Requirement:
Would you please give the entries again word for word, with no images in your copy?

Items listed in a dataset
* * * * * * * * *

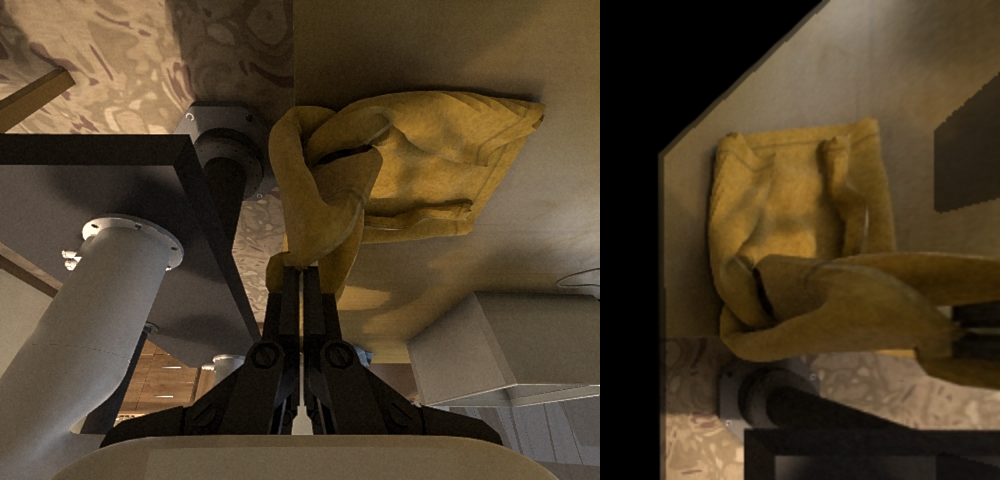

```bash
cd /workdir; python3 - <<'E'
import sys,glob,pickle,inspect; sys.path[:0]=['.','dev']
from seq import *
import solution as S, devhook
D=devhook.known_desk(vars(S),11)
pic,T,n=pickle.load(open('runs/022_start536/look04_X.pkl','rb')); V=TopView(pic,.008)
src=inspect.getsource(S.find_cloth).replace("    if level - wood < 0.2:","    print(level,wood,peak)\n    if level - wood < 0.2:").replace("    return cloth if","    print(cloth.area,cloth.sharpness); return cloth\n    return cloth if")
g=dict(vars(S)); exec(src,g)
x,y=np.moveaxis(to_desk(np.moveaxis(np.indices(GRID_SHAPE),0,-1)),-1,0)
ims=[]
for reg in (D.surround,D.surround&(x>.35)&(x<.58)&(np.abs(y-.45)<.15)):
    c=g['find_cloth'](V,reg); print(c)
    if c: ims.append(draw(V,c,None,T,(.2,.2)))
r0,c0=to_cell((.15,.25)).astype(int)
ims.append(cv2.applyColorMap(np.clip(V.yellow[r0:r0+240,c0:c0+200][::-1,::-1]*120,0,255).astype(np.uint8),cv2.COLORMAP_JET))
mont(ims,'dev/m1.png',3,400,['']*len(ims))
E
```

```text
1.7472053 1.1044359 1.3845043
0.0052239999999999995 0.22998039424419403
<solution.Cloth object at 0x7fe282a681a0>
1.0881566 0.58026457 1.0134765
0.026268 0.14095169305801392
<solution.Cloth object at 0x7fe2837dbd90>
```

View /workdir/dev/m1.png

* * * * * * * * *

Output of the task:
```bash
cd /workdir; python3 - <<'E'
import sys,glob,pickle,inspect; sys.path[:0]=['.','dev']
from seq import *
import solution as S, devhook
D=devhook.known_desk(vars(S),11)
pic,T,n=pickle.load(open('runs/022_start536/look04_X.pkl','rb')); V=TopView(pic,.008)
src=inspect.getsource(S.find_cloth).replace("    if level - wood < 0.2:","    print(level,wood,peak)\n    if level - wood < 0.2:").replace("    return cloth if","    print(cloth.area,cloth.sharpness); return cloth\n    return cloth if")
g=dict(vars(S)); exec(src,g)
x,y=np.moveaxis(to_desk(np.moveaxis(np.indices(GRID_SHAPE),0,-1)),-1,0)
ims=[]
for reg in (D.surround,D.surround&(x>.35)&(x<.58)&(np.abs(y-.45)<.15)):
    c=g['find_cloth'](V,reg); print(c)
    if c: ims.append(draw(V,c,None,T,(.2,.2)))
r0,c0=to_cell((.15,.25)).astype(int)
ims.append(cv2.applyColorMap(np.clip(V.yellow[r0:r0+240,c0:c0+200][::-1,::-1]*120,0,255).astype(np.uint8),cv2.COLORMAP_JET))
mont(ims,'dev/m1.png',3,400,['']*len(ims))
E
```

```text
1.7472053 1.1044359 1.3845043
0.0052239999999999995 0.22998039424419403
<solution.Cloth object at 0x7fe282a681a0>
1.0881566 0.58026457 1.0134765
0.026268 0.14095169305801392
<solution.Cloth object at 0x7fe2837dbd90>
```

View /workdir/dev/m1.png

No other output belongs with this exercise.